11:29 am on May 23, 2006 (gmt 0)

10+ Year Member



I have found a site which is ranking #1 on google for a niche term. The site is a single-paged, spammy, keyword-stuffed, and auto-generated. Its single page exists on the url "keywordphrase.domain.com". This is in fact one of hundreds of subdomains on the same domain, all of which host single-page websites of this type, and all of which rank at #1 for their respective terms.

A search for backlinks to each site in question reveals nothing.

A search for the subdomain, in quotes, (ie: "keywordphrase.domain.com") reveals only one result - the site itself.

According to google, therefore, each one of this subdomains are not mentioned on any other URLs on the web. How, then, did google discover these subdomains?

There are no sitemaps anywhere (and if there were, they should be shown when searching for the subdomain strings), and the main domain shows a placeholder "coming soon" page with no links on it.

Incidentally, the same subdomains rank in the top 10 for the same queries on yahoo, and again, searching for the subdomain in quotes on yahoo shows only one result - the subdomain itself.

What's going on? I can only think of two possibilities: a) the subdomain sites where submitted directly to google using their URL submission tool (in which case being #1 is most impressive, even for terms that only have around 10k results), or b) someone can pull strings. Any other ideas?

corpuscle

4:30 pm on May 24, 2006 (gmt 0)

10+ Year Member



Just a quick bump as I simply cannot work out how searching for a hostname in quotes reveals only a single result - the site on the hostname itself. Doesn't this strike anyone as odd?

ytswy

4:33 pm on May 24, 2006 (gmt 0)

10+ Year Member



Google's backlink search only does a selection of backlinks, and the "site.name.tld" search would only pick up results which match in the visible page.

Maybe try a linkdomain: search on yahoo?

tedster

4:55 pm on May 24, 2006 (gmt 0)

WebmasterWorld Senior Member 10+ Year Member



Another excellent Yahoo tool for looking at links is the Yahoo Site Explorer [siteexplorer.search.yahoo.com] You can easily see backlinks to any single page or the whole domain, and also exclude or include in-site links. As mentioned, Google's link: operator has intentionally never told the whole story about links, but just given a small sample of the links they have in the index.

corpuscle

1:44 pm on May 25, 2006 (gmt 0)

10+ Year Member



ytswy said:
the "site.name.tld" search would only pick up results which match in the visible page.
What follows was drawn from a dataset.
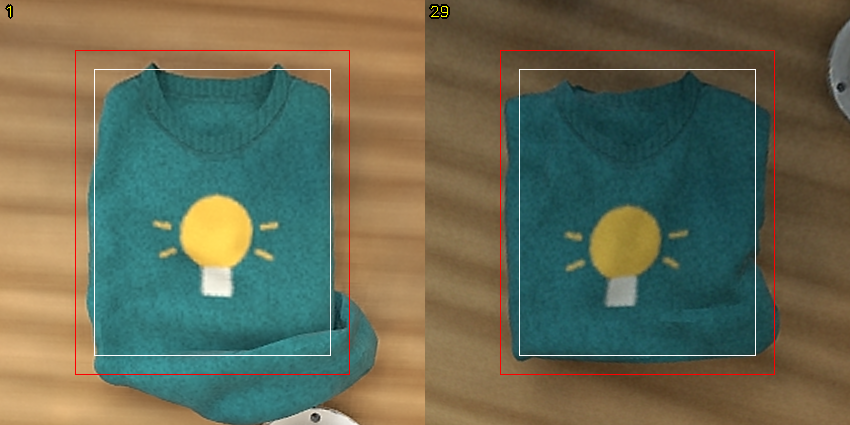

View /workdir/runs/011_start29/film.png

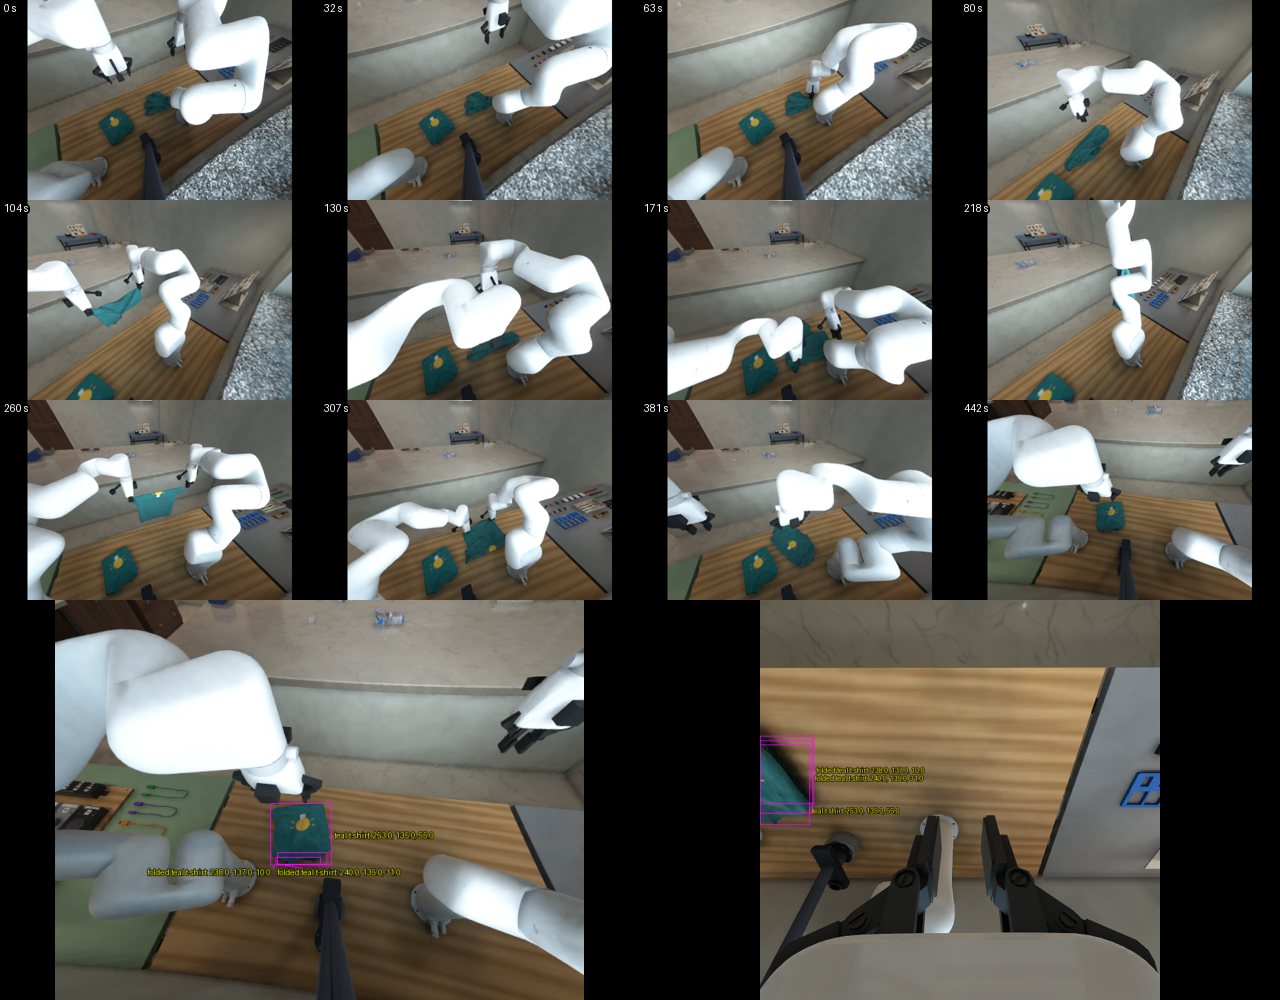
So does this mean that a document containing a javascript link such as
<a href="#" onclick="javascript:document.location='http://keywordphrase.domain.com/';">anchortext</a>

would not appear as a result for a search for the string "keywordphrase.domain.com"?

ytswy said:

Maybe try a linkdomain: search on yahoo?

Thanks for this suggestion. Although yahoo have pulled the domain in question already, the linkdomain query did show one result - a page containing the html:
<a href="http://keywordphrase.domain.com/">keywordphrase</a>
.

So, I guess, answering my own question above, although the search string may appear in the href attribute of a link on a page, a search for that string will not bring up that page using google or yahoo.

tedster said:

Another excellent Yahoo tool for looking at links is the Yahoo Site Explorer

Yahoo's site explorer showed nothing for this site (I checked that before the site was removed from Yahoo's results).

tedster said:

As mentioned, Google's link: operator has intentionally never told the whole story about links, but just given a small sample of the links they have in the index.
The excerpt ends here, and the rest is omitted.